Yes, Gold became legal to own in bullion form in January of 1975. But the K-rands were illegal because of apartheid.
I have 2 daughters that really never caught the bug although I tried. My next step is to try to get my grandkids hooked. I have 5 Dansco 7106 albums filled with red uncirculated Lincolns and just celebrated the arrival of my first granddaughter and purchased another album. Hopefully one of them will continue the collection I've started.

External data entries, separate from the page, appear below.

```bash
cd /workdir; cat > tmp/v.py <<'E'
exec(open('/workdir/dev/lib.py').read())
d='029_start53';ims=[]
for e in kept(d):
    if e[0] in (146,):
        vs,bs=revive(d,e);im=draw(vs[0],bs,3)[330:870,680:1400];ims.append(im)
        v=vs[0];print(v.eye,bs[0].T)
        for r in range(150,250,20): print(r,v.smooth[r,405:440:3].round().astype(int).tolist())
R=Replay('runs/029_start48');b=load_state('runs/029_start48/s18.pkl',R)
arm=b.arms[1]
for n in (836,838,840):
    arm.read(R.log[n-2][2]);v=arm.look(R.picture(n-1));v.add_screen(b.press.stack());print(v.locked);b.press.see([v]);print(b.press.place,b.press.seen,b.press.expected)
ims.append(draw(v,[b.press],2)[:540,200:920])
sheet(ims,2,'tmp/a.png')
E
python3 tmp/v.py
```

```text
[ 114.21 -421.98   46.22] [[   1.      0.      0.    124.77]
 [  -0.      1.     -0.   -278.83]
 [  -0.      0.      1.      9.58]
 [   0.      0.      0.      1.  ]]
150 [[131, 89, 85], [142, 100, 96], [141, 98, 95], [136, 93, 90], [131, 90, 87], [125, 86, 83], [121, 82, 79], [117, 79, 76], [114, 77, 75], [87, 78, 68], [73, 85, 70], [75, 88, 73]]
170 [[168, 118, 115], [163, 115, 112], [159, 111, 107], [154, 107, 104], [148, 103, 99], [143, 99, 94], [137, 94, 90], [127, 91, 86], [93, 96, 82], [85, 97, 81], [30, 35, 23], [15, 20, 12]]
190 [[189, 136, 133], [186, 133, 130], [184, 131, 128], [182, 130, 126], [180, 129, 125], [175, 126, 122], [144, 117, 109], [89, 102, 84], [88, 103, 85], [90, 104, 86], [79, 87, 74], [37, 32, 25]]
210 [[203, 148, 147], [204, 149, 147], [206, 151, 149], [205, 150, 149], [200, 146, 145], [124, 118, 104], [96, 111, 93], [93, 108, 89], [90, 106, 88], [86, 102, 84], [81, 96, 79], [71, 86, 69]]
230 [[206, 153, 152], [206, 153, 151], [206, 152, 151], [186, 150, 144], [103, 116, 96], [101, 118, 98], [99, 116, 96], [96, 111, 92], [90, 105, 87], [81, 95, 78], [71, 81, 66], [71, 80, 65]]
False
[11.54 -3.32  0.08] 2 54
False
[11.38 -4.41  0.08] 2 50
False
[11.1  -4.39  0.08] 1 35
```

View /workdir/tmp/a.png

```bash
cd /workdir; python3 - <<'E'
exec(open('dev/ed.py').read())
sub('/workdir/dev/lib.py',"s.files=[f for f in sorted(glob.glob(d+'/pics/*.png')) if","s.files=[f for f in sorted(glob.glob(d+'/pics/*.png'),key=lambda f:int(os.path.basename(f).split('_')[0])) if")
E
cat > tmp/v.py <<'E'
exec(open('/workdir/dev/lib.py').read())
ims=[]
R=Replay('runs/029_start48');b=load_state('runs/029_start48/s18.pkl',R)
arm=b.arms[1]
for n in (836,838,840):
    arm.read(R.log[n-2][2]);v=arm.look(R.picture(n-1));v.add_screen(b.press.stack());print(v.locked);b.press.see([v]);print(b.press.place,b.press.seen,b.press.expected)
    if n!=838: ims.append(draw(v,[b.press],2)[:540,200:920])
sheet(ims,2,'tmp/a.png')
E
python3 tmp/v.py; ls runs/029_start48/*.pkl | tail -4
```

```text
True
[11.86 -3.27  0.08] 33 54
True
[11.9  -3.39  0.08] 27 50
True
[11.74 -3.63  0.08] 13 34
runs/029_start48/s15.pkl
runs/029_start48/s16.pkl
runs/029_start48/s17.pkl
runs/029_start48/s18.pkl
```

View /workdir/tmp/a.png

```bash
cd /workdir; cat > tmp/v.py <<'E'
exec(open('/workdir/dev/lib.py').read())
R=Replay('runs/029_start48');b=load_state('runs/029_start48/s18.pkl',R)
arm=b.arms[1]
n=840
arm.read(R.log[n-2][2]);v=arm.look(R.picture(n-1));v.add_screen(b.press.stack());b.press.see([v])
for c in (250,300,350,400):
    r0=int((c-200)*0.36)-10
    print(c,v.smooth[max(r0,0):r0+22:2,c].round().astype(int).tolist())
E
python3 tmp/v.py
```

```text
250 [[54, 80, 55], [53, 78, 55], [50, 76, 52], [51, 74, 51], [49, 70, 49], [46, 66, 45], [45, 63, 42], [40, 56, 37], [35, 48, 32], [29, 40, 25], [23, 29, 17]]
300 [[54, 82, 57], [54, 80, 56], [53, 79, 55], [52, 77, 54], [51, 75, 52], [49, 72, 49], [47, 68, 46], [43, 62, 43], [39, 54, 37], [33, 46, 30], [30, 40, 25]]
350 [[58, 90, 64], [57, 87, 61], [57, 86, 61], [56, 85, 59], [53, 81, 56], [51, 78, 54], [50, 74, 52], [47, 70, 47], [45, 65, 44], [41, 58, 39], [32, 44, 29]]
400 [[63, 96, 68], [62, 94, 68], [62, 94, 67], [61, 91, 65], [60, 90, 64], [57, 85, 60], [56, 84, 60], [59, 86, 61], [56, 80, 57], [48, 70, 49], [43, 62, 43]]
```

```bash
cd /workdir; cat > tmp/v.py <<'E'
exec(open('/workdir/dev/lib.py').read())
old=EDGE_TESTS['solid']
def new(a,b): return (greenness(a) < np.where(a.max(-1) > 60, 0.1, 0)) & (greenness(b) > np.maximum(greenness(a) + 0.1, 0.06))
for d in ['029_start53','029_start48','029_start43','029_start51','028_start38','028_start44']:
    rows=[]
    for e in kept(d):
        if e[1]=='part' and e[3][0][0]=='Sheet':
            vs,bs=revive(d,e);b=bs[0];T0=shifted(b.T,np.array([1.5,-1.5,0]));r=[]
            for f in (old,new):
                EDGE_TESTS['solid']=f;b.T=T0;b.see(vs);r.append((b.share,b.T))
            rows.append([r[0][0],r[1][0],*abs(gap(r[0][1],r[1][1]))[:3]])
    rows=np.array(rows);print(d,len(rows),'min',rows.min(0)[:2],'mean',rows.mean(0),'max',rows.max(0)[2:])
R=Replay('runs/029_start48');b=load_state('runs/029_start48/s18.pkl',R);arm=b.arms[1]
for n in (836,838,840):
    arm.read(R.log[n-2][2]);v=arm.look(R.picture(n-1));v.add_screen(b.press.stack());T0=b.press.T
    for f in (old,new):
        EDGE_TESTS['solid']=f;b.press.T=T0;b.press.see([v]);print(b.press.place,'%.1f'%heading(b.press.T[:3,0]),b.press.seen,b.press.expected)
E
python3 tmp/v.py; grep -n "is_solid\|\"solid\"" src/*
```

There is a great lesson in this thread, in and amongst all the good ideas and information. There's a difference between buying something nice (maybe expensivea) as an investment for the child and buying something they can play with. It's the play that probably best leads to creating a new generation of numismatists. So if you're going to give him that $20 gold piece and have mommy and daddy put it away until College... also give them a bunch of cheap Wheat cents or Buffalo nickels, either loose or in two by twos and let them have something to play with also.
Before I had kids I would give friends who had children a silver dollar from 100 years before. My girls were born in 2004 and 2005 so they have proof birth year eagles but had to make do with a 1905 US-Philippine peso and 1904 Morgan.
K-rands didn't become illegal until the early to mid 1980s. I bought a couple of them in 1980 and still have them. They and the Austro-Hungarian 100 corona restrikes were the only way to get gold in a large sized coin without paying a premium.
I thought you guys would enjoy this. Here is Owen (a day or so before he got his own coins)...he stole a box of mine off my desk and was looking through them.
Not until the mid 80's, it was president Reagan who signed the legislation making their importation illegal (K-Rands that were already in the US were still perfectly legal to own, buy, and sell. You just couldn't import them.)
Thanks for the clarification. I remember they were discussed in the movie Lethal Weapon 2 and how they were illegal.
I had to look myself - it was 1984 and Reagan reluctantly signed the bill, he was opposed to sanctions.